Number two is the rare case of two people experiencing the season life together. Why does it work? Well basically it is a normal relationship just placed abroad. This is the holy grail of relationships for people who live the seasonlife longer than one season. There are many that look for it, only a few are lucky enough to actually find it.
The ones that do not work: - the " I met him one month before season after I already signed my contract". You simply don't know eachother long enough to be emotionally attached enough to keep this basic connection you have up for six months. I can not keep count with the ones like these I have seen ending up in tears over skype calls and/or cheating. Not only is the emotional connection to small, there not yet a significant bond of trust. Relationships are build on trust and this comes with time. Do you trust a person you have only met for one month? Hell I do not even trust my own brother and I have known him all my life. These ones start always with a lot of good will, but end in disaster.
- the "my boy/girlfriend didn't want me to come, but he loves me anyway". Very short, if you go, it means you do not need him/her that much. If he/she doesn't let you go, they are possessive assholes. I mean I don't need to explain this, this is recipe for disaster.
- There are lots more of examples like these. My point is that most relationships are doomed to fail.
But how does one experience love in the seasonlife then? We are all human and need affection and love? Yes you are right and as far as I have seen there are a two options that really work well here in this scenario and that I see being done by most people with a lot of experience.

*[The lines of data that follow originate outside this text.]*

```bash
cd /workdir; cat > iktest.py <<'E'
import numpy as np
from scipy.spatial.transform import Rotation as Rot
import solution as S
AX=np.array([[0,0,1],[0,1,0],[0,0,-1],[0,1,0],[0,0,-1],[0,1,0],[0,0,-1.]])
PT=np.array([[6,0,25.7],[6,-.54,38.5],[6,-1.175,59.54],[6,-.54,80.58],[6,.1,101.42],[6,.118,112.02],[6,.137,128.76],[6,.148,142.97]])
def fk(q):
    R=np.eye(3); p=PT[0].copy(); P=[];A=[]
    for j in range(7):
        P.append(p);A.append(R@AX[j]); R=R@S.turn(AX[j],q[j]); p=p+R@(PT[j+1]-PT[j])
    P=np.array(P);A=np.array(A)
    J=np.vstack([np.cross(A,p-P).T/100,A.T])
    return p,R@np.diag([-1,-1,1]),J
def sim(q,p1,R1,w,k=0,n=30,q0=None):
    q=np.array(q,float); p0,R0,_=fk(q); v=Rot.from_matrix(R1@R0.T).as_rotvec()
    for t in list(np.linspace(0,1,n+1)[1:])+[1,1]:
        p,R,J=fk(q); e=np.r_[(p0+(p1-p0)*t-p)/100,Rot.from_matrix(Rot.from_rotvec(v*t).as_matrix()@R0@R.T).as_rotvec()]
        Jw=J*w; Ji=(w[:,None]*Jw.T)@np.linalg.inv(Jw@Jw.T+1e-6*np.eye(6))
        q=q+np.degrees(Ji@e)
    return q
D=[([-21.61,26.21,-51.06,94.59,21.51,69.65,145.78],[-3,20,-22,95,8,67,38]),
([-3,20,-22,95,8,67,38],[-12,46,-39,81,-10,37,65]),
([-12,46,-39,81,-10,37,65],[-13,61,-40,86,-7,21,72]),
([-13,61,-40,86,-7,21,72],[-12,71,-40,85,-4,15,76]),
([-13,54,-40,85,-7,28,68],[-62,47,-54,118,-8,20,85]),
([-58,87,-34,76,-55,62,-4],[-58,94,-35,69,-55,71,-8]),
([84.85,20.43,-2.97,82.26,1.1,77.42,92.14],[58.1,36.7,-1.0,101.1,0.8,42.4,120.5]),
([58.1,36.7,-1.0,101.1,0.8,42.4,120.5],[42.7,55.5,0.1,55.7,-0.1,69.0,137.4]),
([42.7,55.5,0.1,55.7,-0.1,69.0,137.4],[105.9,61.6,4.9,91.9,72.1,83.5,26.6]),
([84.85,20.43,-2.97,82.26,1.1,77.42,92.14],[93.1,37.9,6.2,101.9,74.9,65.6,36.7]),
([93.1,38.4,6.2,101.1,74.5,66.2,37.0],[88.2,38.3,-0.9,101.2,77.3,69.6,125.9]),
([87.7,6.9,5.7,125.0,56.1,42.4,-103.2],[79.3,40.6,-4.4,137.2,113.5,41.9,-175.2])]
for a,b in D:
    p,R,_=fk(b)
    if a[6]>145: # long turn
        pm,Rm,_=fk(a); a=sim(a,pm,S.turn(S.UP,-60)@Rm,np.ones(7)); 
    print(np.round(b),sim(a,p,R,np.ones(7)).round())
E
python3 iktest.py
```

The first one is the most obvious one. You do not care much about emotional connection and you just go on the pull. You just go and enjoy your life with as many people as possible. This for some is called slutty behaviour. Those people should just mind their own business. We don't have a lot of options as it comes to relationships so you need to work with what you have. Let them have their thing, I will do whatever the fuck I want.
Option number two is in my eyes the better one. Finding a person on season where you can spend more time with, or even better, your whole time there. You mutually agree that you are having a little thing going on. So you have all the emotional attachment you need and all the physical aspects as well. Hell you might even say you guys are exclusive to one another. But you also mutually agree that after the season it is game over. This releases all of the stress and thinking about "what after" that ruines these kind of relationships. You two are just enjoying your time together and that is it. Strings attached, but temporarily.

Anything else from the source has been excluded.